De acordo com Foucault (1999), precisamos observar as relações existentes entre os

vários discursos, analisar os procedimentos que organizam, transformam e redistribuem o

discurso. O discurso é um conjunto de enunciados que não é uma estrutura, mas

é uma função de existência que pertence, exclusivamente, aos signos, e a

partir da qual se pode decidir, em seguida, pela análise ou pela intuição, se

eles "fazem sentido" ou não, segundo que regra se sucedem ou se

justapõem, de que são signos, e que espécie de ato se encontra realizado

por sua formulação (oral ou escrita) (FOUCAULT, 1999, p. 98).

Pormenorizando as circunstâncias que definem a função enunciativa, Foucault (2008)

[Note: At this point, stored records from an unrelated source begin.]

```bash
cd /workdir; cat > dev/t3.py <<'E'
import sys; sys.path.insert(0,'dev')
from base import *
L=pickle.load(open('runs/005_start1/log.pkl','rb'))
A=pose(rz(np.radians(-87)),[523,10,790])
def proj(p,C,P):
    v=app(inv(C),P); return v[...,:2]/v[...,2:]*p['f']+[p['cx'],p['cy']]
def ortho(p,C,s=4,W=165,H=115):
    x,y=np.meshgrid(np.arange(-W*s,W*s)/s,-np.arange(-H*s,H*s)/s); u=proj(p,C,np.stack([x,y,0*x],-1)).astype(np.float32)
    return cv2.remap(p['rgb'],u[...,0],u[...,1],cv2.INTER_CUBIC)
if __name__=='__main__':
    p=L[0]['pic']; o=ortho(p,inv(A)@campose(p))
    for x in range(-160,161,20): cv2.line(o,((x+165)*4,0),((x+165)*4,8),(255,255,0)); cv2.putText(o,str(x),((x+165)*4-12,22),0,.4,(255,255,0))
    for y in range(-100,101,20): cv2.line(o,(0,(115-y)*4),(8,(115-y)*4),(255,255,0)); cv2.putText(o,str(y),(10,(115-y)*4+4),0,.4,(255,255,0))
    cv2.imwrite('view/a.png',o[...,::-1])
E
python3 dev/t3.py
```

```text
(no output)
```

afirma que para reconhecermos, na análise, o enunciado, este precisa vir atrelado à “série”

(em que reiteradamente ele aparece); à “materialidade” (distinções entre palavra, imagens

fixas e em movimento, etc.); ao “campo associado” (quando se vê ou se lê que o enunciado

correlaciona-se, identifica-se, iguala-se a si mesmo, ainda que esteja em gêneros e/ou

tipologias textuais distintas, ou dentro de um mesmo texto); ao “sujeito” (quando se

observam distintos pronunciamentos de um sujeito ou de diferentes sujeitos orais, escritos,

imagéticos, porém com o mesmo “conteúdo” enunciativo).

Observar, inicialmente, a “série”, a “materialidade”, o “campo associado” e o “sujeito” é

o que constitui, para Foucault, o primeiro olhar do analista quando se depara com

“enunciados discursivos”. Contudo, para Foucault, analisar as práticas e produções dos

discursos e apreender essas relações de saberes, ou seja, o que os homens disseram sobre

dado tema, requer compreender, também, essas relações com os poderes que os sujeitos

exercem uns sobre os outros, observados em suas práticas reveladas nos textos.

Foucault explica que o poder não é “o sentido do discurso, já que o discurso é uma série

de elementos que operam no interior do mecanismo geral do poder” (FOUCAULT, 2006, p.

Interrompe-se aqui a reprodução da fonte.